A sex equality response to Dobbs would engage today’s fights while looking ahead to tomorrow’s possibly urgent needs.
Pro-sex-equality state law decisions might even foster social movement conditions supportive of an intersectional Equal Rights Amendment.
Nor is that all a legal sex equality response to Dobbs has to recommend it over and above autonomy-based alternatives. It would also protect LGBTQ people at the same time, and not only when they’re pregnant.
The gender politics of marriage have dramatically changed since the days when Phyllis Schlafly tried stopping the Equal Rights Amendment by arguing that it might protect lesbian and gay rights, including marriage rights. In step with those changes is a recent Supreme Court case written by Justice Neil Gorsuch, Bostock v. Clayton County, which declared federal statutory protections against sex discrimination barred anti-LGBTQ discrimination in employment.
Dobbs hints the Court may abandon Bostock as constitutional law. If it does, the Court may not afford constitutional sex equality rights to LGBTQ people, also leaving certain forms of anti-trans discrimination in the constitutional lurch.
What’s more, Dobbs’ legal rationale for eliminating abortion rights—conservative originalist arguments about constitutional text, history, and tradition—applies to established LGBTQ rights, including rights to consensual intimacies and marriage. The danger is serious enough we now have “The Respect for Marriage Act,” a bipartisan federal law protecting aspects of the right to marry—though not requirements for allowing same-sex marriage under state constitutional law.
New post-Dobbs sex equality equal rights amendments would help fill the gap at the state level, as could amendments—or judicial interpretations—clarifying, and perhaps extending, the meaning and scope of existing sex equality constitutional protections in the majority of states that already have them.
And the benefits don’t stop there.
As background, the Dobbs litigation featured compelling arguments for preserving federal constitutional abortion rights based on the realities and needs of pregnant people living lives of interlocking social inequalities. Dobbs skated over those arguments, but they suggest how new state-level constitutional sex equality rules could function as legal tools by which to secure recognition of intersectional equality under law, in and beyond the reproductive rights setting.
As progressive constitutionalist hopes and dreams sunset at the Supreme Court, new intersectional sex equality decisions under state law could operate as constitution-in-exile. They might eventually be scaled to transform federal constitutional law, opening back up, say, the unrealized equality promises of the Reconstruction Amendments.

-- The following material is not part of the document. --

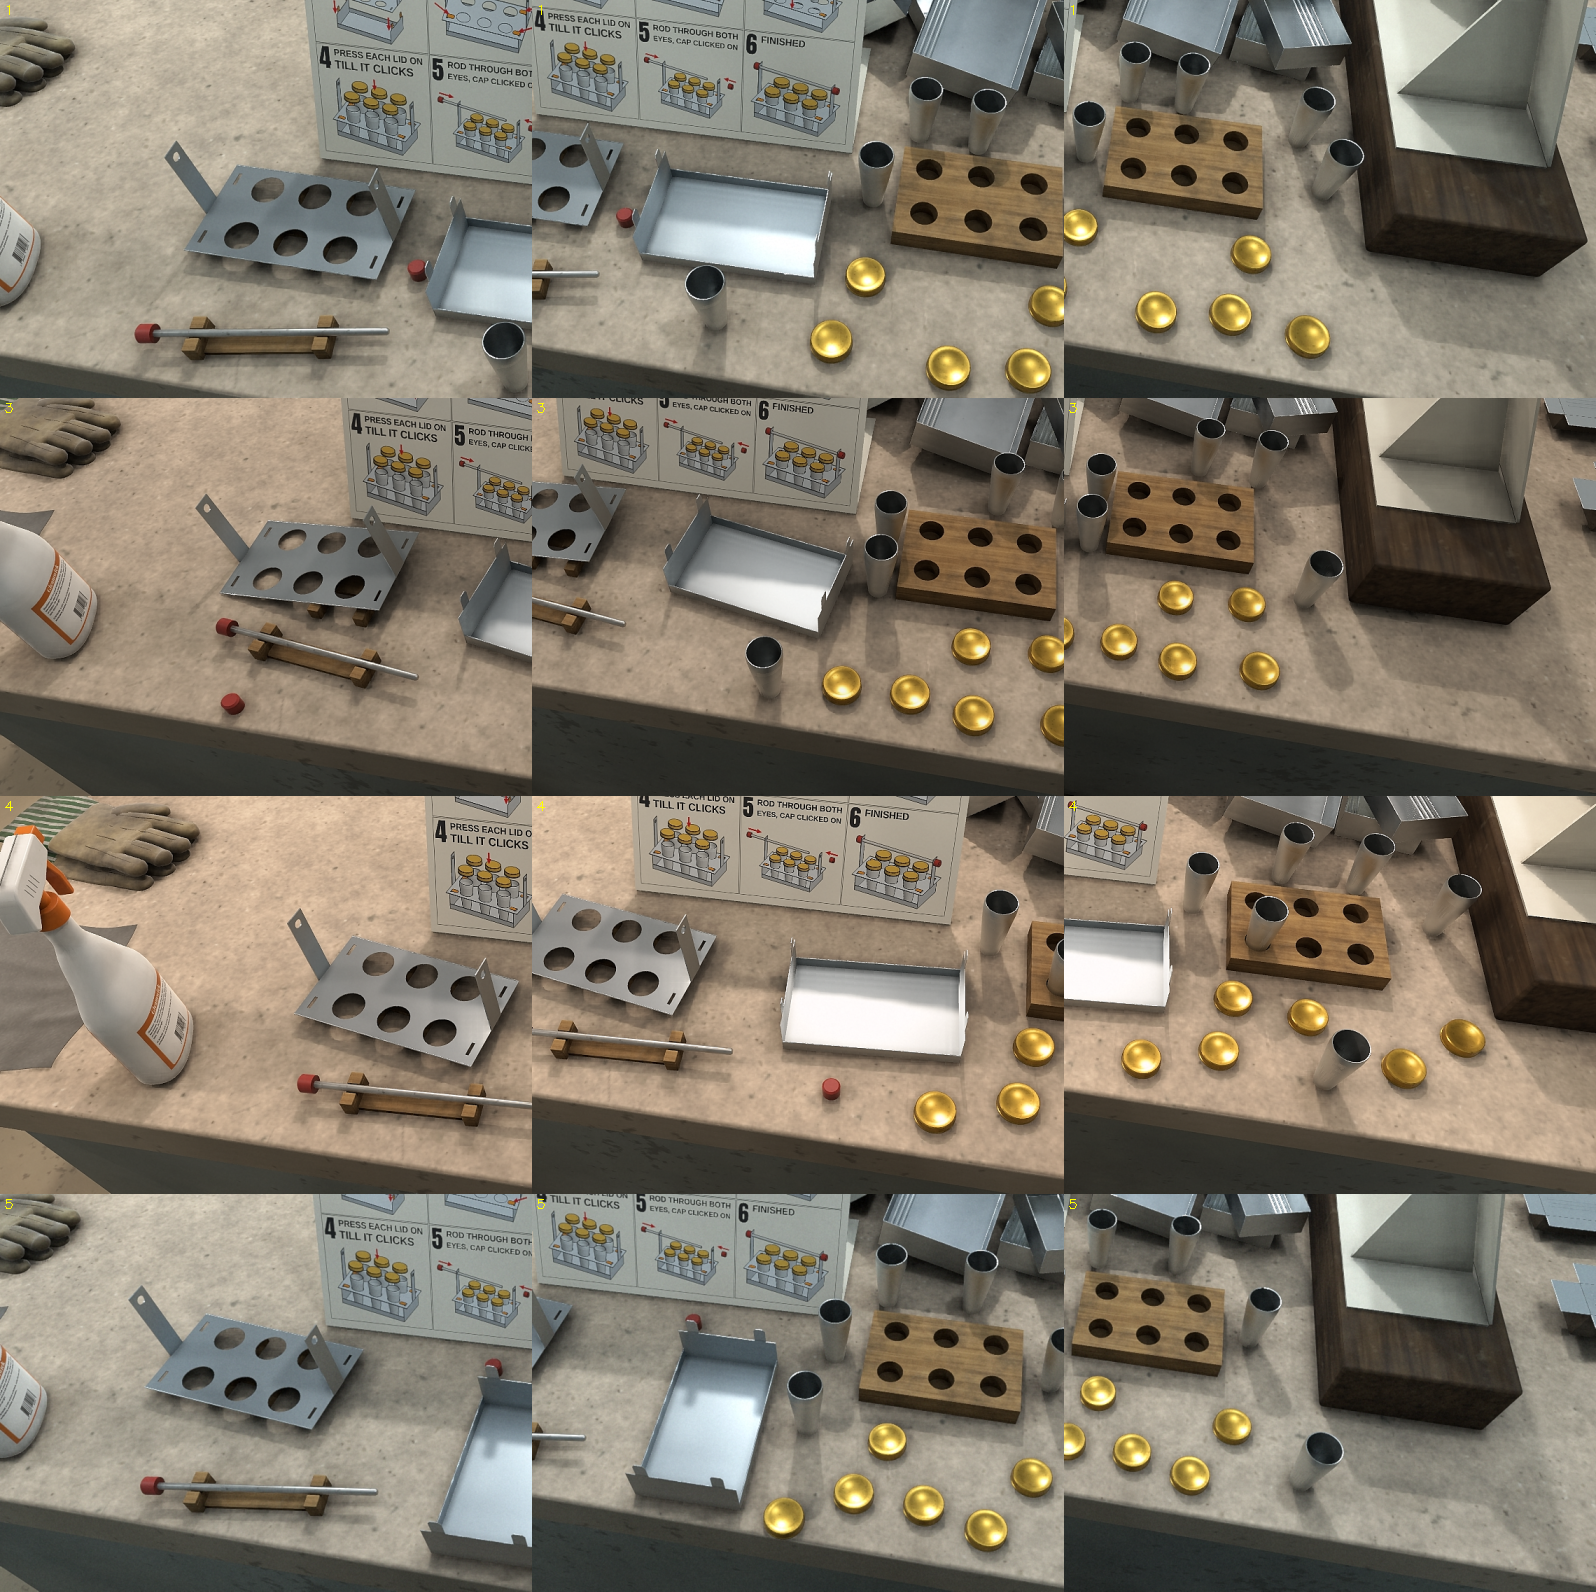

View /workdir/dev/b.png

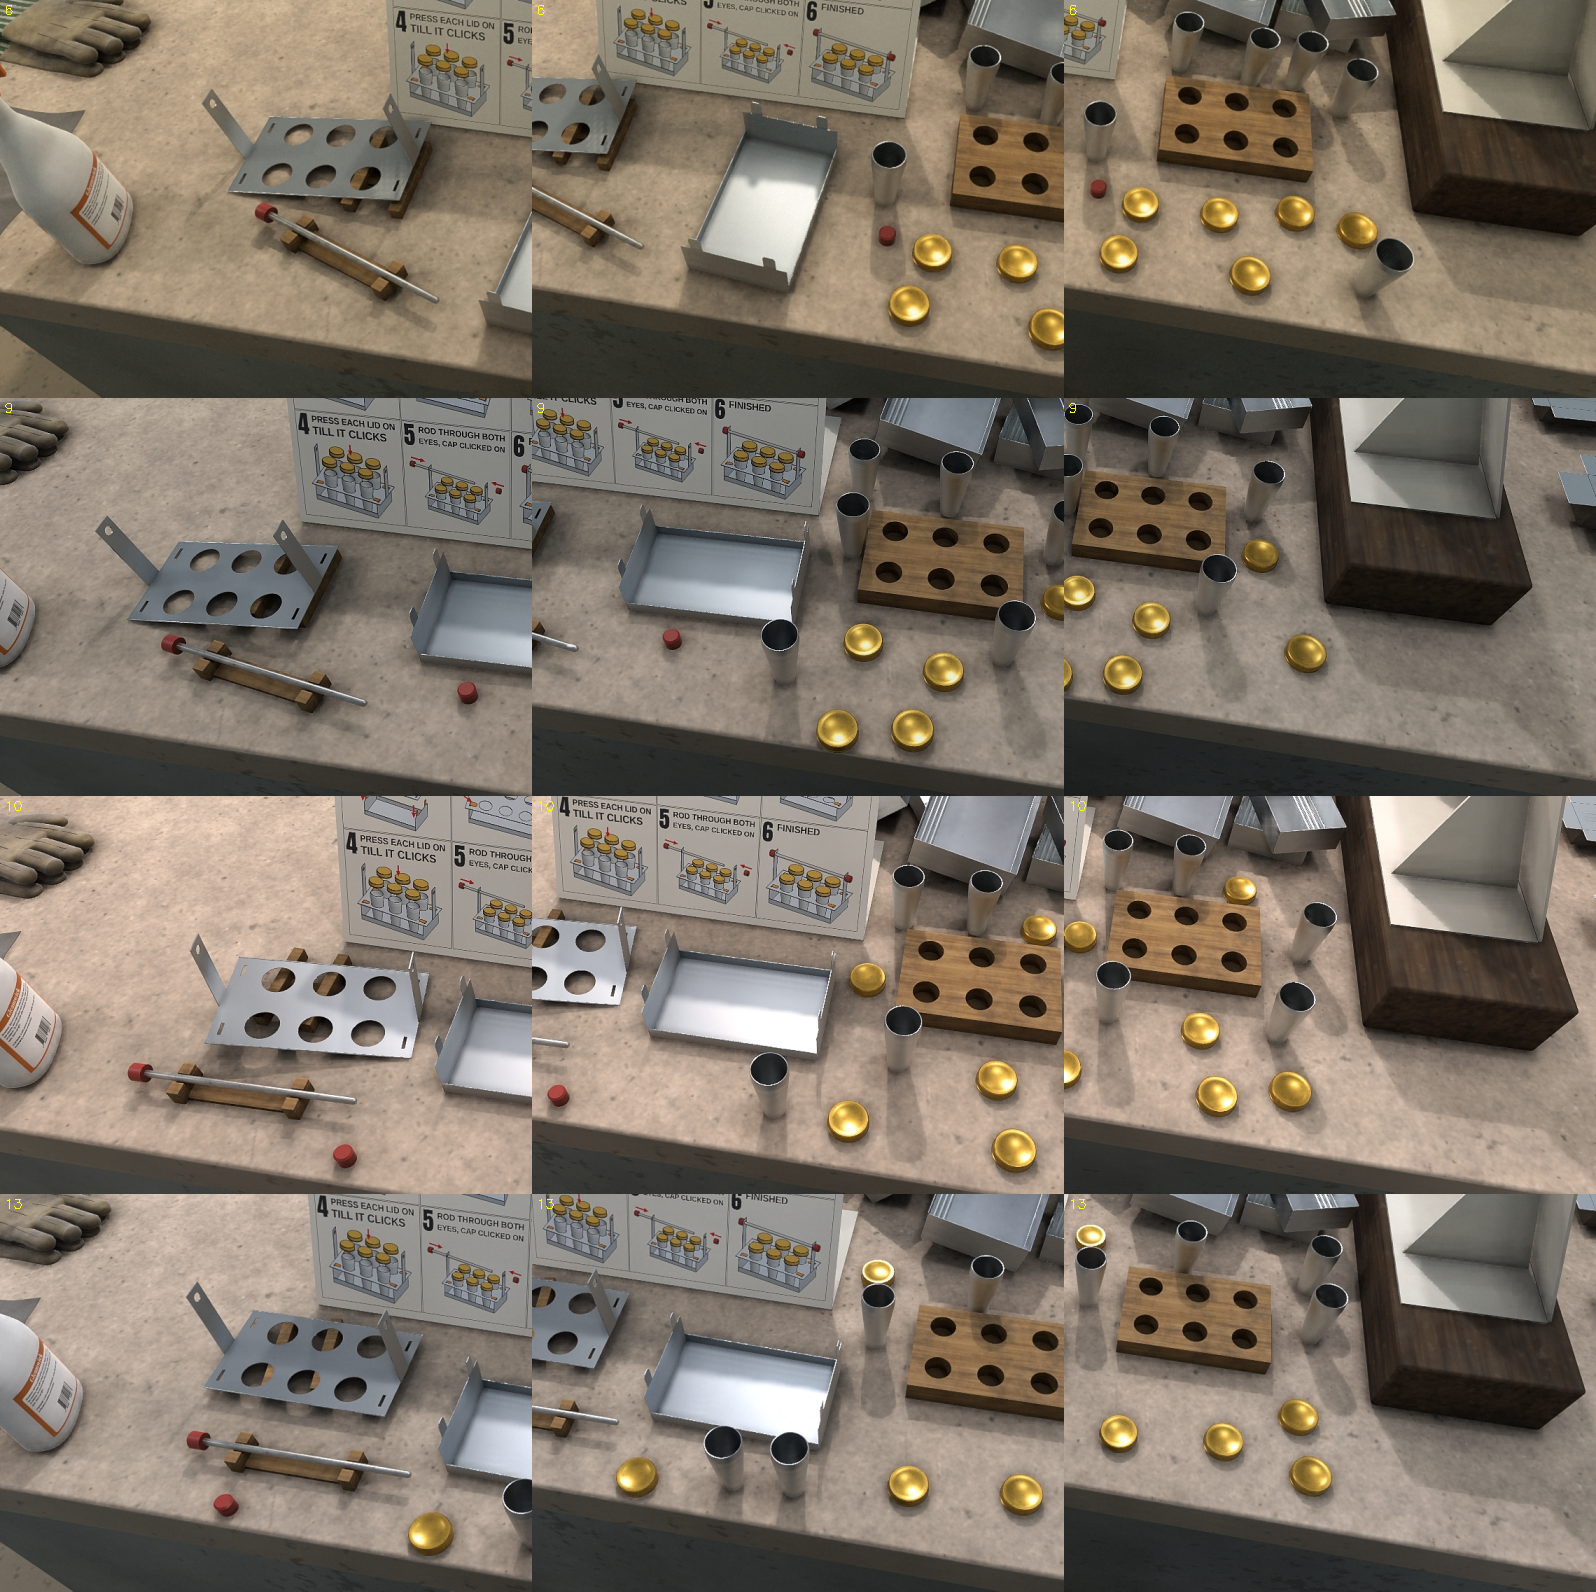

Pro-sex-equality state law decisions might even foster social movement conditions supportive of an intersectional ERA. Meantime, state constitutional sex equality amendments—or interpretations of existing state ERAs—could yield concrete innovations that would make real differences in real people’s lives in a moment of pressing need.
Last, but not least, sex equality state constitutional amendments calling Dobbs out for being both the sexist and anti-freedom ruling that it is would produce broader political benefits. In some places, they might for the first time summon progressive statewide political coalitions into being and action, with statewide and potentially regional and national effects. These coalitions, in themselves, would help prove that, after Dobbs, the American people remain deeply committed to individual and group-based sex equality under law, and that those sex equality commitments now include support for LGBTQ rights and intersectional equality.
Pro-choice advocates considering state constitutional reforms should consider meeting the old-school sexism that Dobbs embodies and unleashes, and politically and legally empowers, head-on in directly anti-sexist terms.